In 1920, Berliet presented the CBA9, a variant with a payload increased to 5 tonnes: the vehicle's empty weight with tarpaulin is 4630 kg (4,990 to 5,830 kg with tanker body), the wheelbase was extended to 4.20 m, the platform to 3.88 m. The engine has the previous dimensions, but uses the codename Z17 and was rated at 24 CV. Its maximum power output is at 1,400 rpm. The French army acquired a truck of this type with a flatbed and tarpaulin in 1924, ten with a tanker body in 1925 and an additional twenty with a tipper in 1926. The French Air Force bought some trucks of this type with tanker bodies in 1926 and 17 more in 1927.

The Berliet CBAB was produced from 1925/1926 to 1932. The army only ordered 37 of these, most of them went to civilian customers. The vehicle still has rear-wheel chain drive and solid rubber tyres (front 1,030 mm x 140 mm, double rears 1,030 mm x 160 mm). The wheelbase is 4.19 m, the cargo area measures 3.80 x 1.85 m. It has curb weight of 5131 kg, the payload was 3.5 tonnes. The engine was similar but changed its codename to MLB4 and was rated 20 CV at 1,300 rpm. In 1928, two CBABs with gasifier were delivered to the army under the designation CBAG. Two more followed in 1929 and 21 more (with pneumatics) in 1930 with the name CBABG2.

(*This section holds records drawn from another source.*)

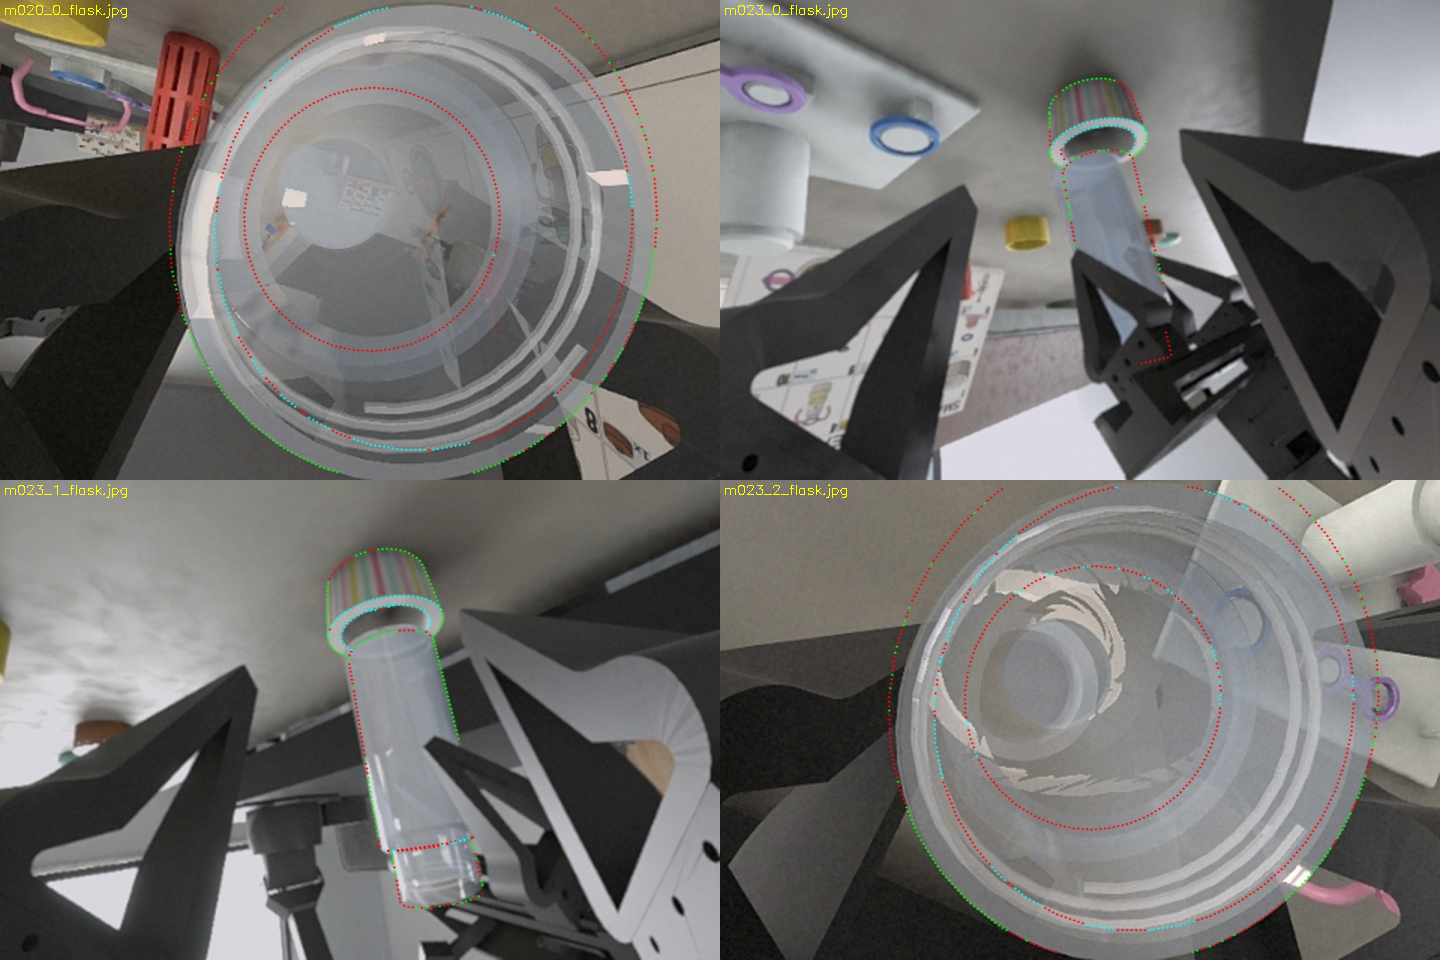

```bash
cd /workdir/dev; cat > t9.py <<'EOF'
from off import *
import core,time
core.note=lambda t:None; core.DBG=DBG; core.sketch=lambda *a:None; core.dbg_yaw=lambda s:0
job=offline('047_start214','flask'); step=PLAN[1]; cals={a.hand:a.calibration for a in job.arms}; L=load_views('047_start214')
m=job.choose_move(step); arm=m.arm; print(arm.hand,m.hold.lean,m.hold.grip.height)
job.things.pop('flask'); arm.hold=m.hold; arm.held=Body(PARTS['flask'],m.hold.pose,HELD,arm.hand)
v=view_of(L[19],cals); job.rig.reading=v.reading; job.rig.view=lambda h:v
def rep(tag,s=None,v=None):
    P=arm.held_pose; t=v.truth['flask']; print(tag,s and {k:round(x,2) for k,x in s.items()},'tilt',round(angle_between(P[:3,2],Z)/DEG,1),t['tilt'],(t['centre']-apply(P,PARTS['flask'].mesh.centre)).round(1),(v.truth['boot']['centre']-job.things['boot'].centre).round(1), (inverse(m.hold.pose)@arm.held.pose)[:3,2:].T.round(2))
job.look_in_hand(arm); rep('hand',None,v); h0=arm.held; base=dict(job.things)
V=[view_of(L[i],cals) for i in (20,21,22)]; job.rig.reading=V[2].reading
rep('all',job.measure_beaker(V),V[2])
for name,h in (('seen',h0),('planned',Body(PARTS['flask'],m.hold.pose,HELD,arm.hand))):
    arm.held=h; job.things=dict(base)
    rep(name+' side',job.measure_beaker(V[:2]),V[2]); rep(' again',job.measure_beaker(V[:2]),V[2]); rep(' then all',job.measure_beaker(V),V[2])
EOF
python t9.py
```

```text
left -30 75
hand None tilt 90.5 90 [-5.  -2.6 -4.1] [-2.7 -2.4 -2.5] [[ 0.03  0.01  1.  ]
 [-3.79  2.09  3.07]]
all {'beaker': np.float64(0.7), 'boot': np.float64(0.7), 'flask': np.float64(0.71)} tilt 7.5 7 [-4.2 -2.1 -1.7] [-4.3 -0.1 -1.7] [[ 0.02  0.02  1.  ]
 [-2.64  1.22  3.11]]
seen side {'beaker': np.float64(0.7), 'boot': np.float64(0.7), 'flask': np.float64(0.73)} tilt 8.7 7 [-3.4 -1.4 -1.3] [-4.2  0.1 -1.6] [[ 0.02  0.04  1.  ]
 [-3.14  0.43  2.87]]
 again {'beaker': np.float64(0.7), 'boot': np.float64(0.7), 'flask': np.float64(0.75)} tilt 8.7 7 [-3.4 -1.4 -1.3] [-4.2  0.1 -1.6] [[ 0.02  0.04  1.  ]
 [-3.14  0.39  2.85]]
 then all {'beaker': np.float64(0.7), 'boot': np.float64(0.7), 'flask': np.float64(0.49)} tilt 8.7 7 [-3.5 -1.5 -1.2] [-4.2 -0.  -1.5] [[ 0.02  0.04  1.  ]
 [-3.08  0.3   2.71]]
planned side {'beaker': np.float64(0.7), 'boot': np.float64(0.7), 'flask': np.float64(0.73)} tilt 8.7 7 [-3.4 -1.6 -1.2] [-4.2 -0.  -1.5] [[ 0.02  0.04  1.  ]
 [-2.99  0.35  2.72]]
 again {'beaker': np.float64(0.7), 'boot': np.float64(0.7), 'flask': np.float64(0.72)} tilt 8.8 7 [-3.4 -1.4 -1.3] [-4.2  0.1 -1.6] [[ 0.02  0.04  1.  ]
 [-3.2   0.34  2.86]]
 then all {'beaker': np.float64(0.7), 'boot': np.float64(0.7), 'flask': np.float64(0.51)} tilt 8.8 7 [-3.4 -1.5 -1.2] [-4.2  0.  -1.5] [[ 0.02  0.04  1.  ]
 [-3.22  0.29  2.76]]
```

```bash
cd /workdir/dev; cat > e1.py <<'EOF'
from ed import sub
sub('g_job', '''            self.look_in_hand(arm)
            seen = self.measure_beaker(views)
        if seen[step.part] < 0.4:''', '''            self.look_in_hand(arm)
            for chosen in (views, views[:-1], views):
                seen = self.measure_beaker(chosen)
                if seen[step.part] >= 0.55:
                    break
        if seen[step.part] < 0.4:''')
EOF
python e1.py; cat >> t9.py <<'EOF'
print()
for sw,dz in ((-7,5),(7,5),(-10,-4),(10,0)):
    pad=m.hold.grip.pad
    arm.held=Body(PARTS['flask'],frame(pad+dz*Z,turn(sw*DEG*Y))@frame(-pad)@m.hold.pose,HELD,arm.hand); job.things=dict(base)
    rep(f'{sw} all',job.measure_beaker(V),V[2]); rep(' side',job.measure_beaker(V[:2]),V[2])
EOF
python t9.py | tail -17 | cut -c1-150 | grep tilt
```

The Berliets GCA and GCAB were variants of the CBA with an extended wheelbase. They were built in 1923 and 1924 only for the army (and not for civilian customers) and were the first Berliet trucks whose type designation began with a G (from this point onwards most names of new Berliet truck models with a payload of more than 3 tonnes began with a G). The curb weight is unknown, the payload 5 tonnes. The wheelbase measures 4.65 m, the loading area 3.60 x 1.85 m. The tyres (still solid rubber) were 1,030 mm x 140 mm at the front and 1,030 mm x 160 mm at the rear (double wheels). The four-cylinder engine with the designation Z3, classified as 25 CV, has the already known dimensions of 110 mm x 140 mm and the real power output was of 38 PS for the GCA and 36 PS for the GCAB. The French army acquired 40 units between 1923 and 1924.

In 1926, Berliet introduced a final variant of the CBA truck, the CBAC, to replace the CBA9. The CBAC had a petrol engine similar to its predecessors (this time codenamed MLB6) and chain drive. It was offered in short and long versions. The short has a wheelbase of 4.74 m, the long of 4.86 m. The CBAC payload is of 5 tonnes and its official power 15 CV. Tyres are 1,016 mm x 203 mm. Its short version has a curb weight of 6100 kg. In 1931, Berliet marketed a CBAC with an inline four diesel engine. Originally, it had a 110 mm bore and 160 mm stroke, giving a displacement of 6,082 cm^{3} and was codenamed as MDA. Later, Berliet introduced a version with a bore increased to 120 mm, codenamed MDB, giving a displacement of 7,238 cm^{3}. The MDA was rated at 23 CV, with an actual power of 45 PS. The MDB was rated at 28 CV, with an actual power of 55 PS. In 1932, the French military ordered 14 CBACs with the petrol engine to be used as multipurpose transports.

By the late 1920s, Berliet had a full range of chain drive medium-duty truck chassis derived from the CBA: the CBAB, the CBAC, the GCM (7.5 tonnes payload, 24 CV), the GCE (7.5 tonnes payload, 20 CV), the GPC (six wheeler, 10 tonnes payload, 20 CV). There also were various variants with gasifier.

In 1926, Berliet introduced a new series of medium-duty trucks with universal joints instead of chain drive, called the GD. They gradually replaced the CBAs and their derivatives. The CBA series ended production in 1932.